Sunday, June 27, 2010

Are we ready for the "mobile revolution"?

According to Chris O'Brien in this morning's edition of the San Jose Mercury News, "We're not ready for the mobile revolution".  In the aftermath of this week's iPhone-4 hysteria, Chris raises a number of important red flags.  It's a good summary of some issues that will impact deployment and adoption of mobile broadband services in the U.S., but I found that some of the points were perhaps overstated while others are a bit more serious than described.  Here are the points raised in the Mercury News article, along with my comments and analysis.
Competition: Or I should say, the lack of it. In late May, the FCC released its annual report on the state of competition in mobile and wireless markets. The news is not good. Consolidation has accelerated to the point that we are all but living in a duopoly controlled by AT&T and Verizon Wireless.At the end of 2009, those two companies controlled 60 percent of the wireless market...

The numbers used for this calculation took into account all cellular subscribers, not just the minority that are currently using 3G data services.

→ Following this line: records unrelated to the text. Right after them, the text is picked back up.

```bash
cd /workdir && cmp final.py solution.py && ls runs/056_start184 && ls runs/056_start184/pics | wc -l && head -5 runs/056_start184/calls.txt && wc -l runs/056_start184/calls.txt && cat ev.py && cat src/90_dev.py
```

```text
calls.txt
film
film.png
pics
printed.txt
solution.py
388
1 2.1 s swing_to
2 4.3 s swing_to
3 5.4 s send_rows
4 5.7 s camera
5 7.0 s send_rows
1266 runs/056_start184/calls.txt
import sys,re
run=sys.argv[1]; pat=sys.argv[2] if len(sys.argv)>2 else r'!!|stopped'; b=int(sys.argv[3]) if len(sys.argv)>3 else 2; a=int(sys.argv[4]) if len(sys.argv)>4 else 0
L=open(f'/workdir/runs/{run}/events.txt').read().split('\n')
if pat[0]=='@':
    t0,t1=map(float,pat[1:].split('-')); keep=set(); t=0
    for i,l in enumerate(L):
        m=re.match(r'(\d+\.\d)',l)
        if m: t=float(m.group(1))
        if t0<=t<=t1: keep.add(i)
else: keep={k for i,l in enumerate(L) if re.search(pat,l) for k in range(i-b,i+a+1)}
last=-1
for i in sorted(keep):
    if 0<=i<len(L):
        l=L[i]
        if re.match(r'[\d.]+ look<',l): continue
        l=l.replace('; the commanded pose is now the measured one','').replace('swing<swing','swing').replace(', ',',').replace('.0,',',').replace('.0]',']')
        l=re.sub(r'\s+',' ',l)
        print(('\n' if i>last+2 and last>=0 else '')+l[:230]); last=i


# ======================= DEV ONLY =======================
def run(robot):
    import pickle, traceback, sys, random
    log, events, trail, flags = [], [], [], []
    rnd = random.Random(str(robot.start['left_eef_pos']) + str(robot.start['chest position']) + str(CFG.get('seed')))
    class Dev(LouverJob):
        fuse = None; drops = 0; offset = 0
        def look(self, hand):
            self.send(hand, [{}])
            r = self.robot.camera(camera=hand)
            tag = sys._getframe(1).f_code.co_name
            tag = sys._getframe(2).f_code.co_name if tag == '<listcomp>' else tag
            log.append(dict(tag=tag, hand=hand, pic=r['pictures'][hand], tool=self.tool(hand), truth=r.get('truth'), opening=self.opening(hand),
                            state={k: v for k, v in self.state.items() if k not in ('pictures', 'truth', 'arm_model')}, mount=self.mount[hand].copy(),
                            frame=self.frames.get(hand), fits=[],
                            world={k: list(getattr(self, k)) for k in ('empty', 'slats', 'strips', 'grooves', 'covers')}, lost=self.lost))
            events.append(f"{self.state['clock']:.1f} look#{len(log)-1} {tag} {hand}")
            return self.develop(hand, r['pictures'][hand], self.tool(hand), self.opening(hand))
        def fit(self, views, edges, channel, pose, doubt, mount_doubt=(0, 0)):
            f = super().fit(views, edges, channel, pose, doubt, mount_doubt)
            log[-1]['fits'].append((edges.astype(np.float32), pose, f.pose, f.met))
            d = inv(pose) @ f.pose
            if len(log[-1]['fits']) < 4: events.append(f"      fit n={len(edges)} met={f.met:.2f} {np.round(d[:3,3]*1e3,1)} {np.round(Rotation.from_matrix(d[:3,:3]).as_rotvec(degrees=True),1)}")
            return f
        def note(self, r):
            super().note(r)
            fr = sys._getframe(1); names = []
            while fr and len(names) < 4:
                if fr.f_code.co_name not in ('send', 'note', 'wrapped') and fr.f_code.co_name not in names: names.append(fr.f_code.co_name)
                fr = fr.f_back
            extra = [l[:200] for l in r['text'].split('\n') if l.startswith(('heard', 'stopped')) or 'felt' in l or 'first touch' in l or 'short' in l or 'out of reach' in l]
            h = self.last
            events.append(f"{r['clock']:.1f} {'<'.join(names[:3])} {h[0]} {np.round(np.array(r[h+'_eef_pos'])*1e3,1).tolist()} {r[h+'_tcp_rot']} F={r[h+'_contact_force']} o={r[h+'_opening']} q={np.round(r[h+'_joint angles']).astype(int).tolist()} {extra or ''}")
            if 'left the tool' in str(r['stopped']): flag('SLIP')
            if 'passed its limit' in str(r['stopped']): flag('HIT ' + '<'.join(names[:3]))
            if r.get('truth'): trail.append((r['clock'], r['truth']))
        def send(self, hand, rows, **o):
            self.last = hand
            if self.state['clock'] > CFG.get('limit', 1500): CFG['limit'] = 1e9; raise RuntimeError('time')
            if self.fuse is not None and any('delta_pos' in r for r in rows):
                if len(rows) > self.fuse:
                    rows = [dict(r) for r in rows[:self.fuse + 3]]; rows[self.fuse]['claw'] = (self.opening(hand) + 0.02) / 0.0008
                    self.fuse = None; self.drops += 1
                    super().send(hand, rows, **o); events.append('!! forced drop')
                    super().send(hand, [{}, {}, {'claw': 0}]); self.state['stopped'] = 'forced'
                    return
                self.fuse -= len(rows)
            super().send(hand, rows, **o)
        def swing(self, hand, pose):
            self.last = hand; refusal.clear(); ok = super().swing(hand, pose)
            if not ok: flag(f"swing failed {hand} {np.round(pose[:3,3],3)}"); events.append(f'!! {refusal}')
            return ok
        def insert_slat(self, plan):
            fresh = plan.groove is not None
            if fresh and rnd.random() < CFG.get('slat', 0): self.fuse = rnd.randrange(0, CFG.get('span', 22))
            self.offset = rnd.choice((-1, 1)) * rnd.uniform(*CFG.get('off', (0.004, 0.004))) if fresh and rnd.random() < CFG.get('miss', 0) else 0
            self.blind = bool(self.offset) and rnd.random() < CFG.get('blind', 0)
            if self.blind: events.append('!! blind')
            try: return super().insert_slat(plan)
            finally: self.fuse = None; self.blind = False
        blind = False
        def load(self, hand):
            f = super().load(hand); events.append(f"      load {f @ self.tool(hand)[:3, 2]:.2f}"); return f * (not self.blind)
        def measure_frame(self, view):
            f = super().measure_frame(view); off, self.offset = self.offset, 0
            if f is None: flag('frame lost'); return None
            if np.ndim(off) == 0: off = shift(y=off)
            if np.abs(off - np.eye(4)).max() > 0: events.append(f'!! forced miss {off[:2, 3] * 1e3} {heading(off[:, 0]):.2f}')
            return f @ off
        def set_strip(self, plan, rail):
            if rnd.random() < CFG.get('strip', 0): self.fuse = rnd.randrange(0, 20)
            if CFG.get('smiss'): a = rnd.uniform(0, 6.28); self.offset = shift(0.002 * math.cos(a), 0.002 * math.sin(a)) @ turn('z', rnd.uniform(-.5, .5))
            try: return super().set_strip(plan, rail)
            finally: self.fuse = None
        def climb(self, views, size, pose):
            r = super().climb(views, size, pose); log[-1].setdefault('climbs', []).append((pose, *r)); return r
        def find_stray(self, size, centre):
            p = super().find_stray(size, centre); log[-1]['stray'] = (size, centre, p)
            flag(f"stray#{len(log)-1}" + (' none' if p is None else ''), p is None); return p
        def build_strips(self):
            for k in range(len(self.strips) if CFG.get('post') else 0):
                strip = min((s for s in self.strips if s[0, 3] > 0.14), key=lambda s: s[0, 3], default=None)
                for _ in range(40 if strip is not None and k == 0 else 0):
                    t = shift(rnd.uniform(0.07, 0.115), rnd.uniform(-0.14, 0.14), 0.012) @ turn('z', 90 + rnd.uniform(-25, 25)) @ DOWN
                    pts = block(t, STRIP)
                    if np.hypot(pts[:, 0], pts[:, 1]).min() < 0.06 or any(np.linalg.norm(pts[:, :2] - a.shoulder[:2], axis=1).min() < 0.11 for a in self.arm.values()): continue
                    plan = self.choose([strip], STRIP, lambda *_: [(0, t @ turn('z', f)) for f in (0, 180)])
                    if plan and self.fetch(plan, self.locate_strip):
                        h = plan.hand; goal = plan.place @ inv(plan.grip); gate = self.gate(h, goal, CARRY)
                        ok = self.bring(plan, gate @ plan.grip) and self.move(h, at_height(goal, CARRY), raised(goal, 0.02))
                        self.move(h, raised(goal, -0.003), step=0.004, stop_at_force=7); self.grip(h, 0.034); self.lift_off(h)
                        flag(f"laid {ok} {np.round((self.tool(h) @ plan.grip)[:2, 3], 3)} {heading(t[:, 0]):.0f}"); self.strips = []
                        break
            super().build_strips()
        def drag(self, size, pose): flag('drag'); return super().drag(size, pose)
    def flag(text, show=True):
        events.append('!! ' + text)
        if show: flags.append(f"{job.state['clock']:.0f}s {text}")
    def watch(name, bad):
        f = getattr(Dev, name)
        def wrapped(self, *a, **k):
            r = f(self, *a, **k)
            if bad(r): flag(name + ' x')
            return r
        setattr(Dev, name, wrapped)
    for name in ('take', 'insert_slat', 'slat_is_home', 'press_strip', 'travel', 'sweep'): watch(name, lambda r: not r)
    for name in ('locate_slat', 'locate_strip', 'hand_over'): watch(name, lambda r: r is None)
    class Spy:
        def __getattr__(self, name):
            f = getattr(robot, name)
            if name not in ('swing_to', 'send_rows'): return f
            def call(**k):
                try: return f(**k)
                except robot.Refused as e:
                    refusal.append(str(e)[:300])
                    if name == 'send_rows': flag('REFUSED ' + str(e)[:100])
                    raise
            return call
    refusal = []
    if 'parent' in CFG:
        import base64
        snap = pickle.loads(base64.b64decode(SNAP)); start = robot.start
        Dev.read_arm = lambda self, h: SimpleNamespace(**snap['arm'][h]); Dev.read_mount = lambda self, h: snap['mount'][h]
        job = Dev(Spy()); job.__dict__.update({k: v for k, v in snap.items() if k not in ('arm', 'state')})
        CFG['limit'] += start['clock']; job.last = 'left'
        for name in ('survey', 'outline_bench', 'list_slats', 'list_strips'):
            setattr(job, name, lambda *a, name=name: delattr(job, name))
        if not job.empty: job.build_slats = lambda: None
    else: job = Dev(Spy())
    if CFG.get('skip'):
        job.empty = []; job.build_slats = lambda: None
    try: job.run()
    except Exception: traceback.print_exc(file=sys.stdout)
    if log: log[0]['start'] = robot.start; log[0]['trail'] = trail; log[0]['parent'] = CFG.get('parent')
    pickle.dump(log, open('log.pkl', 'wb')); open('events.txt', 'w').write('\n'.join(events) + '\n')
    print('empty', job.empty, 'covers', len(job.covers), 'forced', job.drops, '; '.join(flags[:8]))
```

When you break down 3G market share, as in the illustration below, you see that in actuality AT&T and Verizon Wireless account for approximately 75% of the market.  I based this data on the most recent numbers reported in Q1, except for Sprint where I had to estimate from other data such as reported ARPU and number of post-paid subscribers. Regardless, the iPhone has definitely been a great benefit to AT&T in the 3G market, as they reported "3G Postpaid Devices" totaled 26.8 million in Q1-2010.  Verizon Wireless reported that 30% of their 92.8M subscribers have 3G devices, equivalent to approximately 15.8 million. With the iPhone-4 introduction coming at the same time as the new DROID-X, it will be interesting to see how this plays out next quarter.


Investment: AT&T and Verizon boasted about the money they are spending on their wireless networks. "We've spent $59 billion on our network since Verizon Wireless was formed, about $5.5 billion a year, every year," said Nicola Palmer, vice president for networks at Verizon. Britton said AT&T has spent almost $55 billion over the past three years.  But according to the FCC report, because the number of subscribers has exploded, this spending has actually fallen as a percentage of revenue, from 20 percent to 14 percent between 2005 and 2008.
I'd like to see this data presented at CTIA Wireless the next time FCC Chairman Genachowski shares the same stage with Ralph de la Vega (President and CEO-AT&T Mobility and Consumer Markets), who is this year's Chairman of the CTIA organization.

Exclusive handset deals: These deals are making the bottleneck worse in two ways. First, all the iPhone traffic gets carried by one company's network, rather than being distributed over several networks. And second, exclusive deals allow carriers to compete on the availability of handsets rather than the quality of service. "If consumers could get an iPad and put it on any network, they would," said Chris Riley, policy counsel at Free Press, a consumer advocacy group. "And it would drive AT&T to invest more."
I don't totally agree on this issue. First, the media often ignore the fact that there is no one wireless communication standard in the U.S. Handsets do not become exclusive purely through business agreements. To be totally portable across any operator network requires support for all the 2G and 3G bands (CDMA/EVDO and GSM/HSPA). This might be doable, but it adds cost.

Second, if the purpose was to roam, say from AT&T to Verizon to fill gaps in coverage, battery consumption (from redundant radio operation) would suffer as well. (Not to mention all the other data network handover issues, which are non-trivial, and associated business issues).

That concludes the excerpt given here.